Man erkennt, wie viel Lehrer eigentlich leisten

Am Ende sind es vier Folgen, die letzte war dann eine Mischung aus Detektivgeschichte und Hörspiel:
"Ein Stück Seife wird auf der der Wiese gefunden und es gibt Rätsel auf. Denn es sind Bissspuren zu sehen. Ein Fall für das Ermittlerteam Beuting/Beuting. (Telefon) Hallo, hier ist Mr. Hitchcock. Was können wir für Sie tun?"
Wir gehen in Hitchcocks Auftrag auf die Suche und finden heraus, dass es Alex war, vier Jahre, direkt aus der Nachbarschaft.
"Gut gemacht, ich bin stolz auf euch. Jetzt wissen wir, wer der mysteriöse Seifenbeißer ist."
Check: Cystein sorgt dafür, dass der Pups stinkt. Und wer zuerst eine einfache Detektivgeschichte erzählt, der weiß bei der nächsten, wie er das Ganze noch etwas praller machen kann.
Nach gut zwei Wochen wissen wir jedenfalls, was Schule im Alltag leistet, was sie uns abnimmt, ganz klar ist das eine Riesenleistung, Kinder in den Zustand konzentrierten Lernens zu überführen und dort zu halten. Danke dafür an die Lehrerinnen und Lehrer und das System als Ganzes.

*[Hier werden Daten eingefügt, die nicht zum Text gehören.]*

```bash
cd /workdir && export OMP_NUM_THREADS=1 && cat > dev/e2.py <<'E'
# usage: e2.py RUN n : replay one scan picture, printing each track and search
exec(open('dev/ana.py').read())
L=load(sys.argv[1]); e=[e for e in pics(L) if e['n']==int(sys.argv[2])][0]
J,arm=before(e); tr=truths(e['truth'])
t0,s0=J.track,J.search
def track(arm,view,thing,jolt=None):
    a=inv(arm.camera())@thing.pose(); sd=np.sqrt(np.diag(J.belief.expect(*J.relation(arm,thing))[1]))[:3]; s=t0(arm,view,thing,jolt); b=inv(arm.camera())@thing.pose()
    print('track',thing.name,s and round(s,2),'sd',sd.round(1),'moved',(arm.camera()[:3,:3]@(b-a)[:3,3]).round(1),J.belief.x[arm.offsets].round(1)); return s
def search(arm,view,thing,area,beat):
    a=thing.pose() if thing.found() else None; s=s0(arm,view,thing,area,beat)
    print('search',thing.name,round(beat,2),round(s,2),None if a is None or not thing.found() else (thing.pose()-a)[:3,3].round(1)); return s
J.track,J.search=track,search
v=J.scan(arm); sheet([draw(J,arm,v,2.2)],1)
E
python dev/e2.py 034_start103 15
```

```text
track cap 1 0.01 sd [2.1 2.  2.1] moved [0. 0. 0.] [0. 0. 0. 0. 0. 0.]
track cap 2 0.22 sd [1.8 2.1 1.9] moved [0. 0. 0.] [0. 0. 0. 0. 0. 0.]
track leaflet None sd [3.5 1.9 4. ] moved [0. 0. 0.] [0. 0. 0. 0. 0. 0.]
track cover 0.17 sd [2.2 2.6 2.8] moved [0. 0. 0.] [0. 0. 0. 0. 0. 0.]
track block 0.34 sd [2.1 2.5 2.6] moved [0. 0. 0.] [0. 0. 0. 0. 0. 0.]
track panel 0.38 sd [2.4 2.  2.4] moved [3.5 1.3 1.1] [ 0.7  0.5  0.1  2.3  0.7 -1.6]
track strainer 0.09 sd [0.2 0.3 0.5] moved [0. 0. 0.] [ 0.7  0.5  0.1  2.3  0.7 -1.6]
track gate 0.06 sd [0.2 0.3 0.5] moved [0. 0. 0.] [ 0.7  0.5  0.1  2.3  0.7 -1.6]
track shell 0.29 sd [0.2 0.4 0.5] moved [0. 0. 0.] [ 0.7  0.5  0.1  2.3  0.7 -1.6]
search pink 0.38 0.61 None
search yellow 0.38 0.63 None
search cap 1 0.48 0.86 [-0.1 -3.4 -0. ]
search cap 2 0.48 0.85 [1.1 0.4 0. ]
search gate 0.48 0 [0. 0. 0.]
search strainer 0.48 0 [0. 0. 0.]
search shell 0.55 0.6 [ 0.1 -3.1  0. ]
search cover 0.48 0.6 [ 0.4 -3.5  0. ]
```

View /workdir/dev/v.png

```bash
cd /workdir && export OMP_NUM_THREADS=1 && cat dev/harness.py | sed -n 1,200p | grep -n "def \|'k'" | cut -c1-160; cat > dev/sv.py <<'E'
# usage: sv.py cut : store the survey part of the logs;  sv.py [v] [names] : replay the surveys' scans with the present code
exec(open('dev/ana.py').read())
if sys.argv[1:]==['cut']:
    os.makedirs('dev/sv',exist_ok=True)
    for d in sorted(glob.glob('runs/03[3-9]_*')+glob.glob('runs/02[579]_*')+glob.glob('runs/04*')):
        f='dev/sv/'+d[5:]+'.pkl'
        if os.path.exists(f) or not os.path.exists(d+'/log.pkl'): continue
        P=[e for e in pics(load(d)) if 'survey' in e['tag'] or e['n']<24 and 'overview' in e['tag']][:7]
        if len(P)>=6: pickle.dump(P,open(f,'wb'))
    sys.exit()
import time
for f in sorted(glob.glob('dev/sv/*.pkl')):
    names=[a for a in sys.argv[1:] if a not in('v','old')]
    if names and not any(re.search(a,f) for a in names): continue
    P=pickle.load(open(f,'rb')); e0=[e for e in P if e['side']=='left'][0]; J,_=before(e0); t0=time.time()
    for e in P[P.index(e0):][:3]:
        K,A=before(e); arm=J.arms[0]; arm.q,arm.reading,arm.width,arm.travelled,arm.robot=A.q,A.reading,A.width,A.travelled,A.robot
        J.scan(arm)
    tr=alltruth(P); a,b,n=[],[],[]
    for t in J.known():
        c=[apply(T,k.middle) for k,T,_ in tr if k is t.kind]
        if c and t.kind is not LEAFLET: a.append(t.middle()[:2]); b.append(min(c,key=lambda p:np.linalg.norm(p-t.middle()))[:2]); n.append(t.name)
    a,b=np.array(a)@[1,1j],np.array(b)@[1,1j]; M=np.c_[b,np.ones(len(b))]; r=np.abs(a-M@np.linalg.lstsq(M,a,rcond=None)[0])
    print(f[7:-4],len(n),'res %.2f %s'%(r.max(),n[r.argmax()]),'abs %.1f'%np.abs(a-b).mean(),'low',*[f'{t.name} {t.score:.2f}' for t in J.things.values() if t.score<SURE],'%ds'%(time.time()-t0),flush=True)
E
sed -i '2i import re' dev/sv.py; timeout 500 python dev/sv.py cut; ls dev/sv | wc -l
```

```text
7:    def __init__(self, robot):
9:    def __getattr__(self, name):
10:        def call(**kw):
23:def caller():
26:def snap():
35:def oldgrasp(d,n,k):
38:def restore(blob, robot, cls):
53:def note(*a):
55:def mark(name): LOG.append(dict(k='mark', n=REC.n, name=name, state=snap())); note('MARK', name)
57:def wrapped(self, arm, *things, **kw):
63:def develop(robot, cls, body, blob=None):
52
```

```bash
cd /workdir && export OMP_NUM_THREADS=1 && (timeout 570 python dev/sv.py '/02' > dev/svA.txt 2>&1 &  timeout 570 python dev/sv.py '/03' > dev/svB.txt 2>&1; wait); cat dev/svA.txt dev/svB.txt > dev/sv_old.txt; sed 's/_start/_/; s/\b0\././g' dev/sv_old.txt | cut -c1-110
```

Andererseits merken wir, dass wir gern öfter dabei wären, wenn es in Gedanken blitzt, wie sich etwa die Peaks von Schneeschmelze, Untergrund-Abfluss und Niederschlag beim Hochwasser überlagern. Und die Kinder das verstehen. Wenn das alles mal vorbei ist und der Betrieb wieder läuft, dann wünschen wir uns jedenfalls, dass sich diese Energie zukünftig nicht nur in der Schule, sondern auch mal öfter bei uns zu Hause entlädt.